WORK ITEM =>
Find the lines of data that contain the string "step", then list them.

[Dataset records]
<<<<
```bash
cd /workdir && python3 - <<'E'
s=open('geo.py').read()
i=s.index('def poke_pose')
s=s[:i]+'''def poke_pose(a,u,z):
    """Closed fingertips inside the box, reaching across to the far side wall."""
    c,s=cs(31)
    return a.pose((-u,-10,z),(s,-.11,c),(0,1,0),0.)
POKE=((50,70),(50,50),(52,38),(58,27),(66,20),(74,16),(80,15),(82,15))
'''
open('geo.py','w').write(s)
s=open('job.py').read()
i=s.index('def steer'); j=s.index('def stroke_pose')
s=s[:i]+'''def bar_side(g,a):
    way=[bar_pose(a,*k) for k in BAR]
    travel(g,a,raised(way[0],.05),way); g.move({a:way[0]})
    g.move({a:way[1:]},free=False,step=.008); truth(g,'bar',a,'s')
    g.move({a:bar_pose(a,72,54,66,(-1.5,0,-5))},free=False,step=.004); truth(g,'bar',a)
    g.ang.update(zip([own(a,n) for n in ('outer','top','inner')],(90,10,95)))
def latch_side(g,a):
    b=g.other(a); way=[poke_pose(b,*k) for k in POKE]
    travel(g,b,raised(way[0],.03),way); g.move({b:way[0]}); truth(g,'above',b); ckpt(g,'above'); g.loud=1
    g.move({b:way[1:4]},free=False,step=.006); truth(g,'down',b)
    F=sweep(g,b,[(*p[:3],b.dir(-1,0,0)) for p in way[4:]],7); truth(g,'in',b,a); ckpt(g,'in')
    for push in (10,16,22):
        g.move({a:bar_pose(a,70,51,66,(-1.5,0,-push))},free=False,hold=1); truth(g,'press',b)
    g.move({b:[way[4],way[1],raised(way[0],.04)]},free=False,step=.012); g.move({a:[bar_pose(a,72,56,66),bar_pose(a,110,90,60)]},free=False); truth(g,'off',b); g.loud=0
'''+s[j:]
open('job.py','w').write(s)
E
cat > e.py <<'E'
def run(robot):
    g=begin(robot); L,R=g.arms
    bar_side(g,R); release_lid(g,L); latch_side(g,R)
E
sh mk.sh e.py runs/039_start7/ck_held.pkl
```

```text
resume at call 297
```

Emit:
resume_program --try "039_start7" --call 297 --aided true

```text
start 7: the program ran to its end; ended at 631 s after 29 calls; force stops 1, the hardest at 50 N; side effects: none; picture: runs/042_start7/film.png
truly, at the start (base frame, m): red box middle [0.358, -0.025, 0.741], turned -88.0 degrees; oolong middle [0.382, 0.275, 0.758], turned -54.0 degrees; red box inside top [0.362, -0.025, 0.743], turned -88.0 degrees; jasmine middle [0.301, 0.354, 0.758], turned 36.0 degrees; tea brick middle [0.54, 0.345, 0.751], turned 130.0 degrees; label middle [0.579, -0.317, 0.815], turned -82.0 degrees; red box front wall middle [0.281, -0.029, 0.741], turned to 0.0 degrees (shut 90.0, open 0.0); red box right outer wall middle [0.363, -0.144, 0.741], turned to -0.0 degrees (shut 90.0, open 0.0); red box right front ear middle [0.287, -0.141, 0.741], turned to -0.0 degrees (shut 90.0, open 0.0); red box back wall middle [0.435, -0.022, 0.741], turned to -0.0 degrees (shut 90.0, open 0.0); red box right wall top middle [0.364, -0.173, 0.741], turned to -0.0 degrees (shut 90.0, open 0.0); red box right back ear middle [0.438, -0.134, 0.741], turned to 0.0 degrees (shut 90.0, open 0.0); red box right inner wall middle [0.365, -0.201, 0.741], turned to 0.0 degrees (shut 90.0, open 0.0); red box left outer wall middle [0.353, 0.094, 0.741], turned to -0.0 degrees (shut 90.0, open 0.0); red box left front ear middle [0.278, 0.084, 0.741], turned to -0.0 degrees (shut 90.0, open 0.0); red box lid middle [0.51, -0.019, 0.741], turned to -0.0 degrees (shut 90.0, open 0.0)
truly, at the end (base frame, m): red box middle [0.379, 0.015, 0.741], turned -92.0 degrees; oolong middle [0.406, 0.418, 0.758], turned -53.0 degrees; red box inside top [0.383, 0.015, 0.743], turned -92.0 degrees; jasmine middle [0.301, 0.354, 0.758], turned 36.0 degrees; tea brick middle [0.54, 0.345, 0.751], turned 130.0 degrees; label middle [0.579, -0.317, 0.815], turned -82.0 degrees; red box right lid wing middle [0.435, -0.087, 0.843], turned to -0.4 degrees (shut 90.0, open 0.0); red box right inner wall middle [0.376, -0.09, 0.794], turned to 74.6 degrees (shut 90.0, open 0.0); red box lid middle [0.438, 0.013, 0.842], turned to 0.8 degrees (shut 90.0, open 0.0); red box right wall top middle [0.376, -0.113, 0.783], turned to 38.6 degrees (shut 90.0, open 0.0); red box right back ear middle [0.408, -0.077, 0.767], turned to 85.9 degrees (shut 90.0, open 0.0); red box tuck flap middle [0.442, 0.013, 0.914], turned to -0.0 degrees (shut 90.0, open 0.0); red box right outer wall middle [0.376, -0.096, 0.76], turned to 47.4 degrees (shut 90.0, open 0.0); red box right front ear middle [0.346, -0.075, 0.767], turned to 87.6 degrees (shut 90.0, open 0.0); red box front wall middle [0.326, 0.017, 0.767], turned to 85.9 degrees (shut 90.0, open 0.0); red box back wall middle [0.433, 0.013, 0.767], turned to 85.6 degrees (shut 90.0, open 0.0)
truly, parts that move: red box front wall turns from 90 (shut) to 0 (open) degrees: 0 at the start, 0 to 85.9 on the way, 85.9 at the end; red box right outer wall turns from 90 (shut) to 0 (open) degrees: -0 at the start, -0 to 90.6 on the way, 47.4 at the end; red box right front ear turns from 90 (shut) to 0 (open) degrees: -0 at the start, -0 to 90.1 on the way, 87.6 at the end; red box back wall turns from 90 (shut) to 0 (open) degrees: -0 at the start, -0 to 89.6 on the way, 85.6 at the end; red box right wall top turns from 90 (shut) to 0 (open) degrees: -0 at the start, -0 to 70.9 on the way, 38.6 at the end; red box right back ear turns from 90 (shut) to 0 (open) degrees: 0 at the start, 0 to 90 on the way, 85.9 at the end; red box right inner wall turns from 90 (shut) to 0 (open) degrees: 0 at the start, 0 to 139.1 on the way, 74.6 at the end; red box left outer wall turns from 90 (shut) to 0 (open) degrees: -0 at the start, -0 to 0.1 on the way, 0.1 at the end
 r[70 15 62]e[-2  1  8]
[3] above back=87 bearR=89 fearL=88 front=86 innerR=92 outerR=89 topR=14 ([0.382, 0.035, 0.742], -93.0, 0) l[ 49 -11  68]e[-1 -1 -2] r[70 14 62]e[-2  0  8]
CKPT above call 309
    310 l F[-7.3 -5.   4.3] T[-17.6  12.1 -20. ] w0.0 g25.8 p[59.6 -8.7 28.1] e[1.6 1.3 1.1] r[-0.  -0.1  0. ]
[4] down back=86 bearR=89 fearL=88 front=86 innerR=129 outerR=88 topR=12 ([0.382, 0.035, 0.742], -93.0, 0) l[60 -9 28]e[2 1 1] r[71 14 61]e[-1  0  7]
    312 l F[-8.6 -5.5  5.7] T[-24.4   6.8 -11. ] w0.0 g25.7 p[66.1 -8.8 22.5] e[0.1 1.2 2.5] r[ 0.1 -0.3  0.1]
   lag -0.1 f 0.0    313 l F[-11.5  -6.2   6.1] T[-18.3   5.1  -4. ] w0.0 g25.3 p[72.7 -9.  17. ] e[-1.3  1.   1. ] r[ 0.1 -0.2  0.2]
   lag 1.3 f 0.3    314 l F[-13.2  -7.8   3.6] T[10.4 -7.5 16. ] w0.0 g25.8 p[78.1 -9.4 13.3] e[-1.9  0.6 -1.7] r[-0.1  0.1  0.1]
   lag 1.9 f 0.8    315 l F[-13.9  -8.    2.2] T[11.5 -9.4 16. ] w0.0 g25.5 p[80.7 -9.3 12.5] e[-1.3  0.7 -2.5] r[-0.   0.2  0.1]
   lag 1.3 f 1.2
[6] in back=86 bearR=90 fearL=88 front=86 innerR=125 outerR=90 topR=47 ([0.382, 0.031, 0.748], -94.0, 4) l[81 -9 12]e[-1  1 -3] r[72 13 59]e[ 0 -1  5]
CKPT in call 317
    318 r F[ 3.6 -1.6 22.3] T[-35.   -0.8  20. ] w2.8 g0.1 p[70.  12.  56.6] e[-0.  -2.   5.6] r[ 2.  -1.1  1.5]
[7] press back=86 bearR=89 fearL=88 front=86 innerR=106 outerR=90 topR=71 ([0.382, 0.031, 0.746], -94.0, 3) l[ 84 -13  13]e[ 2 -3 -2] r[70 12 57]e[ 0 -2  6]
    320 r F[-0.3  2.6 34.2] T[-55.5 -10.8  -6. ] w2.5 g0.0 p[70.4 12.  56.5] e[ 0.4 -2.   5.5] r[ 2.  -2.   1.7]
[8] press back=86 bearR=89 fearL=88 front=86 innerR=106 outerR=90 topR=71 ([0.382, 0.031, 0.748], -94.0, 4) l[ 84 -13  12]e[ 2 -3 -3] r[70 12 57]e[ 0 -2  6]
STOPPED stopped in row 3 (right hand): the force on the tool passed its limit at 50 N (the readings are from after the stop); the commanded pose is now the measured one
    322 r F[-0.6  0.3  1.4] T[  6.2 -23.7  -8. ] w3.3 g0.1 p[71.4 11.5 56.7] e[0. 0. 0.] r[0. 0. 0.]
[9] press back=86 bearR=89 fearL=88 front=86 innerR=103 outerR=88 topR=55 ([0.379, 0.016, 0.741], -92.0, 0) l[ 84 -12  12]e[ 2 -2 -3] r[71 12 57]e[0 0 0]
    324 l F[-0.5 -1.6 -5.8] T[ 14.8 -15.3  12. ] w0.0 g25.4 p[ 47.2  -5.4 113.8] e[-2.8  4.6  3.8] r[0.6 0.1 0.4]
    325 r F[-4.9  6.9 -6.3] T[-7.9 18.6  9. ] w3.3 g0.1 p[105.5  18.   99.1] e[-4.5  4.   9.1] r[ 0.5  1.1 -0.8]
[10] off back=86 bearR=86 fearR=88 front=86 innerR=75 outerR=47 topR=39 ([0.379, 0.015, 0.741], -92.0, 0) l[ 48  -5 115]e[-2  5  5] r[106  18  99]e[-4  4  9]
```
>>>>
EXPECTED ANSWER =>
    g.move({a:way[1:]},free=False,step=.008); truth(g,'bar',a,'s')
    g.move({a:bar_pose(a,72,54,66,(-1.5,0,-5))},free=False,step=.004); truth(g,'bar',a)
    g.move({b:way[1:4]},free=False,step=.006); truth(g,'down',b)
    g.move({b:[way[4],way[1],raised(way[0],.04)]},free=False,step=.012); g.move({a:[bar_pose(a,72,56,66),bar_pose(a,110,90,60)]},free=False); truth(g,'off',b); g.loud=0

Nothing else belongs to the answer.